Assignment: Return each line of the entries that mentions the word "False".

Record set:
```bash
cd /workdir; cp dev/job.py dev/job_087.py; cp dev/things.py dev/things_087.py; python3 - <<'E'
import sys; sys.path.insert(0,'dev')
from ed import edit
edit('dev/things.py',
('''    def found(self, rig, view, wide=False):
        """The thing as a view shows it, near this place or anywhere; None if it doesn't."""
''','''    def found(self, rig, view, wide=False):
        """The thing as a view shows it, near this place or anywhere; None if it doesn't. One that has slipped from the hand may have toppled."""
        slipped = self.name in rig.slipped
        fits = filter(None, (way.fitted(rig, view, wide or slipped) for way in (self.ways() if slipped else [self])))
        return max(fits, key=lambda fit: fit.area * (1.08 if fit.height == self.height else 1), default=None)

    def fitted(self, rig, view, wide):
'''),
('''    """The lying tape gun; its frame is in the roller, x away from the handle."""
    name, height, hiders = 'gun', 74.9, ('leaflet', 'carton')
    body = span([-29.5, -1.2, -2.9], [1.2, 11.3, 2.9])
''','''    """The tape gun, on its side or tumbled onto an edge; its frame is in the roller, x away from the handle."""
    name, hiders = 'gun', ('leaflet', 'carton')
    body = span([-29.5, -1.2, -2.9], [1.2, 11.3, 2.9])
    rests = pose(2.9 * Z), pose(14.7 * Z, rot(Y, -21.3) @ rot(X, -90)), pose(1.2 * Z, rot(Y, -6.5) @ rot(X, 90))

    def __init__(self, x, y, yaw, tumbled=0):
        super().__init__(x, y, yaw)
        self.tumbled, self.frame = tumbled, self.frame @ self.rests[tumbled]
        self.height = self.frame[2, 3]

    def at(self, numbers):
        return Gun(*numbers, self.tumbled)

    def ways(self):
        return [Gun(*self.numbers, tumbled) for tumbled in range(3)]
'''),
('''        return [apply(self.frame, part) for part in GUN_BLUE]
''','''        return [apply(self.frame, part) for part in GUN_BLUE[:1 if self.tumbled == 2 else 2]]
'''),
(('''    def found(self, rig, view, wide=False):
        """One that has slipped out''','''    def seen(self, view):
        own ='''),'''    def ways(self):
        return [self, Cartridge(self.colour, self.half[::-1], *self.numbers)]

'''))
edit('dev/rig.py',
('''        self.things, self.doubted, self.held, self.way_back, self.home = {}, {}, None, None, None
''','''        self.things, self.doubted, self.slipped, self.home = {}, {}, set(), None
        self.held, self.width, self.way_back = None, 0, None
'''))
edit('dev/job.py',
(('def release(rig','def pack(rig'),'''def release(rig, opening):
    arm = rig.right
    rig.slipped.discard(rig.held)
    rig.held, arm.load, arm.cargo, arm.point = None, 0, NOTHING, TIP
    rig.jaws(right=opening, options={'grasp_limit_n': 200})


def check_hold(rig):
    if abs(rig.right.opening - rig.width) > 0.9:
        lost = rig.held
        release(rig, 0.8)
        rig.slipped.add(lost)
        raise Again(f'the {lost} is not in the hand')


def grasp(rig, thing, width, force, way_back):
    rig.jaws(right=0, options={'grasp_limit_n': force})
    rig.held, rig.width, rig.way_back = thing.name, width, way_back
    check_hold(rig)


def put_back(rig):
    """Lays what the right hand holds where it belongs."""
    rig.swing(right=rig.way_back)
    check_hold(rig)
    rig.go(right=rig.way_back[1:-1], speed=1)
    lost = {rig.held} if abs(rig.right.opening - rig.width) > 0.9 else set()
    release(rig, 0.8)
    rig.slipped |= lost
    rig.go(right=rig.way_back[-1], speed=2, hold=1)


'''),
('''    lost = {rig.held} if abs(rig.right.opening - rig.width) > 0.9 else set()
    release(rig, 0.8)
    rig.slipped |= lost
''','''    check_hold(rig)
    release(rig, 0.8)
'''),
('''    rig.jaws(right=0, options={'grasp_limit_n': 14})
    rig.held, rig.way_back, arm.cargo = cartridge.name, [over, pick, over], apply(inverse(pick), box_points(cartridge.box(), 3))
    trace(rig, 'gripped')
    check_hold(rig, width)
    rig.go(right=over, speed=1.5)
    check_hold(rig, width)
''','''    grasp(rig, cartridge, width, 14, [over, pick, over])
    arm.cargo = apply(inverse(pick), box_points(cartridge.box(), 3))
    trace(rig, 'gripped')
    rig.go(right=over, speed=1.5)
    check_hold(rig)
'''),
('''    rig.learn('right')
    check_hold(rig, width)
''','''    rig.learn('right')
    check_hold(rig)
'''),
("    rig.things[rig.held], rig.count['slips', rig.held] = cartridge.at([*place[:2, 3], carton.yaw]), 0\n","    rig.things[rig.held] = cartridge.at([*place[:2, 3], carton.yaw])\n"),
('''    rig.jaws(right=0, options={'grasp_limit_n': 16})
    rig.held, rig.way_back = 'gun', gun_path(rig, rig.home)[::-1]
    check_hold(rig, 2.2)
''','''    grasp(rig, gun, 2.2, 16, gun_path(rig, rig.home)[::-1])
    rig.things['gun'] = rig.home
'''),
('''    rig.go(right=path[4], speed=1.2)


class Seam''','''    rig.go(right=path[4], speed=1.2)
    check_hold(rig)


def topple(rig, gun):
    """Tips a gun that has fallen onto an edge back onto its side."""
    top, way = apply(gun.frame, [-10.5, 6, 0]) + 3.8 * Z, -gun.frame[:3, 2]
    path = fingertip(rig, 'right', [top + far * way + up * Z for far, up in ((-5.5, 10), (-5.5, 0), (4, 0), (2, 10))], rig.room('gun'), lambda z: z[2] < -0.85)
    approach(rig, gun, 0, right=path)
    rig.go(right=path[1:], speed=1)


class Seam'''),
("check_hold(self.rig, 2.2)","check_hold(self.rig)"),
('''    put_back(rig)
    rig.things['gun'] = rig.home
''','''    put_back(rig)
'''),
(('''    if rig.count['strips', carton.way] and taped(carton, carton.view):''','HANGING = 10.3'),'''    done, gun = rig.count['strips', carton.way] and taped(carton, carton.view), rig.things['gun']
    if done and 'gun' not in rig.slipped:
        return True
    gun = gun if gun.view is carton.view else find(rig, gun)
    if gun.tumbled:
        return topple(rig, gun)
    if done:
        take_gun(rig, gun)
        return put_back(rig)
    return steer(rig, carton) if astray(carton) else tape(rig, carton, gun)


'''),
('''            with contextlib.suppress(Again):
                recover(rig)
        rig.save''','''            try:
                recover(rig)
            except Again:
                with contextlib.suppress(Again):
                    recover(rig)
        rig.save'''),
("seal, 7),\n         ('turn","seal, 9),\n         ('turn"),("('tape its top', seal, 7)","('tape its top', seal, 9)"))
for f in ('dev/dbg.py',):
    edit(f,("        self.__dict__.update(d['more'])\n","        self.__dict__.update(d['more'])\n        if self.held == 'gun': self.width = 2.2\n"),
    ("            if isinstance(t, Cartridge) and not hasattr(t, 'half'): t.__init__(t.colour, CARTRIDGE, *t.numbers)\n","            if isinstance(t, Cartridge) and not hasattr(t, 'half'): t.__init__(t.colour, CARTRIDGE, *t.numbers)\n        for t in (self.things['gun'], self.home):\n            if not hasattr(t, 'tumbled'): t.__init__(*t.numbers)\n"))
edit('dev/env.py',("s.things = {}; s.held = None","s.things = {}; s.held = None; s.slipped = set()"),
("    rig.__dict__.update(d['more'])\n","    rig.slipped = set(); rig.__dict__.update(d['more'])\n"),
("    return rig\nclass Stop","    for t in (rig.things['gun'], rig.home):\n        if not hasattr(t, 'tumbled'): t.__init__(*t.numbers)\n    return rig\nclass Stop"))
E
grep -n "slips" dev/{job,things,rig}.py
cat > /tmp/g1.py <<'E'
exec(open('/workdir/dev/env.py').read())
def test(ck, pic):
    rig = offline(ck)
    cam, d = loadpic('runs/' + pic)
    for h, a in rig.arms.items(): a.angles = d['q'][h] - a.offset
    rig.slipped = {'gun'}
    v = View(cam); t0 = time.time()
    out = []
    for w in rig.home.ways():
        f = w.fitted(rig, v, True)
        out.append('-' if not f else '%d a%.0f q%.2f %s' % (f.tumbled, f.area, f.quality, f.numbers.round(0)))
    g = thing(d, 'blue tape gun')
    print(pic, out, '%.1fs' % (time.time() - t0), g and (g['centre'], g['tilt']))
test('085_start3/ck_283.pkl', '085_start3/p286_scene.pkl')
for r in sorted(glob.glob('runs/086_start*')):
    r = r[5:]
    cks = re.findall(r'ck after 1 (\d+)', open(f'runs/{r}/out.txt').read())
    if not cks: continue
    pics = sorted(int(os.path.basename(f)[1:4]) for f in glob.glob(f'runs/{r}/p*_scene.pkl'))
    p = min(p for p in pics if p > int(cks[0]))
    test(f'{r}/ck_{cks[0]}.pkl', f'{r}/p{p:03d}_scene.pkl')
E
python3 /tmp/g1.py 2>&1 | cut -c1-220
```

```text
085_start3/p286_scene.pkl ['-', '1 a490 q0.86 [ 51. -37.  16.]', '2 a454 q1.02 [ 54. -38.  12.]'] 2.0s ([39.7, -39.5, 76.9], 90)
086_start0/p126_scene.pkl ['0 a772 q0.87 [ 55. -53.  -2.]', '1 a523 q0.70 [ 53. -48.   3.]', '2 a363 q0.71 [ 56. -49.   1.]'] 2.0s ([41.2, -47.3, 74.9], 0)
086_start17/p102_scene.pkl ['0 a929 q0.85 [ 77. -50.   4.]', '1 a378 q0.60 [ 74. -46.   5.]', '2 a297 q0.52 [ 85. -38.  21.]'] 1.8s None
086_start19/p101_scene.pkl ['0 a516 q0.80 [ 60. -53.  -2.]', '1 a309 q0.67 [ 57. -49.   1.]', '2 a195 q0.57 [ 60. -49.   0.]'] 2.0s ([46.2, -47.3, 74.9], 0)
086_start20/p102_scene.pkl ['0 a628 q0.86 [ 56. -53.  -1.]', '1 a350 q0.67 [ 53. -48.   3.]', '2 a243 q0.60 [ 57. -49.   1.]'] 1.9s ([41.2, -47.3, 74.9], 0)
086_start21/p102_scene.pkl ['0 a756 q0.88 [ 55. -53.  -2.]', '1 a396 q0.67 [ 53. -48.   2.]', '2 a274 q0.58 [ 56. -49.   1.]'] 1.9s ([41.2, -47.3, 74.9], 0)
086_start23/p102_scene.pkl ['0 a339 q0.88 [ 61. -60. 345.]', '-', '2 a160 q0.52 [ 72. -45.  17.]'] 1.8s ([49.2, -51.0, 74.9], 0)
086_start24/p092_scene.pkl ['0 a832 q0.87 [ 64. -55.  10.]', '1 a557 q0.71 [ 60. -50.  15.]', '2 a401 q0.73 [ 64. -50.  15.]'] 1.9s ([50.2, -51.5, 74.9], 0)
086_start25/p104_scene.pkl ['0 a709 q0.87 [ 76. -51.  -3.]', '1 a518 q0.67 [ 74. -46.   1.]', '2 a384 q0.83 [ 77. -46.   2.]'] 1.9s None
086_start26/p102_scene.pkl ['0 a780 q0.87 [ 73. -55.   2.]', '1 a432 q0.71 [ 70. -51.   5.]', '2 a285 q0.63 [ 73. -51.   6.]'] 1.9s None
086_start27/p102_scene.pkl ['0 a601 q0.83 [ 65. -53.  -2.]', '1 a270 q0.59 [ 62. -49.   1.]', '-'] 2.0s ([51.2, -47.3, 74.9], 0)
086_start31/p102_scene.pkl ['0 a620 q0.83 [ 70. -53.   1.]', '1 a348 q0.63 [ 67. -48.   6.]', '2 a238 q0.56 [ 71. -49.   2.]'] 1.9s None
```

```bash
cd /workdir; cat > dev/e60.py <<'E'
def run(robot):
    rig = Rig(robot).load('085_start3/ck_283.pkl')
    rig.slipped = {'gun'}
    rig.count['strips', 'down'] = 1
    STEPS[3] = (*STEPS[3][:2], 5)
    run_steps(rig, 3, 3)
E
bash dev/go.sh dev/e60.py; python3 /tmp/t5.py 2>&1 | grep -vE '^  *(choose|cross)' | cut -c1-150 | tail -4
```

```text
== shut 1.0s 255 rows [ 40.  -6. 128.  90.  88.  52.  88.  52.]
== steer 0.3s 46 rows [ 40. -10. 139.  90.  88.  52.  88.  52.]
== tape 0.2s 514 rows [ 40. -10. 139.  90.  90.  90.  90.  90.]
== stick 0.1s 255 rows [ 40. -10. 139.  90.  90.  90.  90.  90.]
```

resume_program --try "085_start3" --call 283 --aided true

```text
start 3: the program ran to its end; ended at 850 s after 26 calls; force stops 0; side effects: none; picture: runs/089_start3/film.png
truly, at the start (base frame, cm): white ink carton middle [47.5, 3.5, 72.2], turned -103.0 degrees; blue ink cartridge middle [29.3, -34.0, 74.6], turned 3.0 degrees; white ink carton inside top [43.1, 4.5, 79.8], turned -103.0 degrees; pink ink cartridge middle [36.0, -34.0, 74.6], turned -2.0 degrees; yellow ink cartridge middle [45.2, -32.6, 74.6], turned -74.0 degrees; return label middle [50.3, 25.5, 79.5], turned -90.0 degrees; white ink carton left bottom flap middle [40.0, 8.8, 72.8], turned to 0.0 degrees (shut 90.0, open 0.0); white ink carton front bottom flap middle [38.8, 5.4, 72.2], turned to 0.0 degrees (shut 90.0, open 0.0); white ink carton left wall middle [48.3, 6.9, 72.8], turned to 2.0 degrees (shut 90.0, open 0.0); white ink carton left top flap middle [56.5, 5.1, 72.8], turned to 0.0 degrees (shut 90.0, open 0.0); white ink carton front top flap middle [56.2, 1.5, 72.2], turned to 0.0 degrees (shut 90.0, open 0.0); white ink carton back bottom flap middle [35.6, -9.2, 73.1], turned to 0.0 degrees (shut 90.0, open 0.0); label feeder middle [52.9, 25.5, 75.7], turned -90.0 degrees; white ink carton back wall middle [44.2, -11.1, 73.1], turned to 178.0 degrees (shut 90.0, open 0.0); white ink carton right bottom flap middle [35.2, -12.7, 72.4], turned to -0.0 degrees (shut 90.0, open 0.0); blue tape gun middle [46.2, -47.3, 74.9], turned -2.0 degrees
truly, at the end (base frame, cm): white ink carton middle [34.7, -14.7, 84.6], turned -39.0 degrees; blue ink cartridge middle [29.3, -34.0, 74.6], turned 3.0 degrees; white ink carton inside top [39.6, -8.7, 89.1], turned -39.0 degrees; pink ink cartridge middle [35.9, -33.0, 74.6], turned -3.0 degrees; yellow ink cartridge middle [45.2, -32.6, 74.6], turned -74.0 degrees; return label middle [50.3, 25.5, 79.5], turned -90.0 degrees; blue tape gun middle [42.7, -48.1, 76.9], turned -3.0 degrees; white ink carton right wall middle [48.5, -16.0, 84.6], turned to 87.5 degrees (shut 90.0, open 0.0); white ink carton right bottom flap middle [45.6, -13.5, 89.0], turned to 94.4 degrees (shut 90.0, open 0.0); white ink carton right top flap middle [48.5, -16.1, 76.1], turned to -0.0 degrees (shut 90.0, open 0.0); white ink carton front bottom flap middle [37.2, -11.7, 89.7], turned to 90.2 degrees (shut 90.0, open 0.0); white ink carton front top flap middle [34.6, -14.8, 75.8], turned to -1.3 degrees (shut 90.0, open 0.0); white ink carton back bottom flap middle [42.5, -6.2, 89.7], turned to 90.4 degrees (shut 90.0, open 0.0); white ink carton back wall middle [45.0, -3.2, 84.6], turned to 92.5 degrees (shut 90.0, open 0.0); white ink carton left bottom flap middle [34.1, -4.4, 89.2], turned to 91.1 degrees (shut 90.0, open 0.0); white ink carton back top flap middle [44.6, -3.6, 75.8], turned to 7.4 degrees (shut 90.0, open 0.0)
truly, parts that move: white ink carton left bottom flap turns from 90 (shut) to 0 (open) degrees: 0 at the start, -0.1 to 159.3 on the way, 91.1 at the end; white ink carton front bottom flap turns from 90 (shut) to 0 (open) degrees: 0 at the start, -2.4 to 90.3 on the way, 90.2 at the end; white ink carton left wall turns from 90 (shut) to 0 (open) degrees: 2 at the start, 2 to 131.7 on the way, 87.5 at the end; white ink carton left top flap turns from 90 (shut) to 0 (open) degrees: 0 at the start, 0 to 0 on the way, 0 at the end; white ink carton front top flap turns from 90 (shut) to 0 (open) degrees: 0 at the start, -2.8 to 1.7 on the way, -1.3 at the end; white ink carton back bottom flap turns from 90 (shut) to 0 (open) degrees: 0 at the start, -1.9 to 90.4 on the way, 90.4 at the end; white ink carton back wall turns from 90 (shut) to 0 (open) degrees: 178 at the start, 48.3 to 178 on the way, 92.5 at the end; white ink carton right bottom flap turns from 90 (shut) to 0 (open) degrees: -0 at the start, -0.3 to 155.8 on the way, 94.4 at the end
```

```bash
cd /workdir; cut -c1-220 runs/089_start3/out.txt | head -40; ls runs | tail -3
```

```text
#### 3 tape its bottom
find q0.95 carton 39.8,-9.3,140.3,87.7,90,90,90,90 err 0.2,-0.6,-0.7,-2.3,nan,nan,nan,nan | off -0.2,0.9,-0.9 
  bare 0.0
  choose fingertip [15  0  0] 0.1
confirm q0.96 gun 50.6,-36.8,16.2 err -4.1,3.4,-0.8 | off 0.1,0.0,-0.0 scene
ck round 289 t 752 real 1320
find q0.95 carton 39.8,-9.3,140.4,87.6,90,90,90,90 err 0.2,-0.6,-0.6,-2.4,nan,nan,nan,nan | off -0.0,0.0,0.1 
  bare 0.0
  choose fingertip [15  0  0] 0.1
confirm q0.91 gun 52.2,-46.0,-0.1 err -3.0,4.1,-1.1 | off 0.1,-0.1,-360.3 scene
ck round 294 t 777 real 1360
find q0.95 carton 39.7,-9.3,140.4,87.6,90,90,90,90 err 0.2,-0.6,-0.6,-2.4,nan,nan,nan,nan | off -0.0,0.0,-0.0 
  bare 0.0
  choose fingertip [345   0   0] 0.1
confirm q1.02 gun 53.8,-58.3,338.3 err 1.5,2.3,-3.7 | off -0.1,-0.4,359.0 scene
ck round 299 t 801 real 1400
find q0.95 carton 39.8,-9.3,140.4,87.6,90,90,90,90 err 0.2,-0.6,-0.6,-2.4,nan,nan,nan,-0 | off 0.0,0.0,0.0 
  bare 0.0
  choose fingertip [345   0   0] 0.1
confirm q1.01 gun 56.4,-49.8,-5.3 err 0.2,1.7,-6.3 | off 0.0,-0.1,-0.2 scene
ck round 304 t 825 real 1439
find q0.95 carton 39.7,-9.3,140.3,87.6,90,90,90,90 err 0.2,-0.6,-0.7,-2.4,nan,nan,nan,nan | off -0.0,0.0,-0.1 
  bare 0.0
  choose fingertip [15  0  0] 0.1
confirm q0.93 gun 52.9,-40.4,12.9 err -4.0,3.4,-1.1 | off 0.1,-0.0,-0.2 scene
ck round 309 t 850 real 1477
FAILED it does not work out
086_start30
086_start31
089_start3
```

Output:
('''    def found(self, rig, view, wide=False):
''','''    def found(self, rig, view, wide=False):
(('''    def found(self, rig, view, wide=False):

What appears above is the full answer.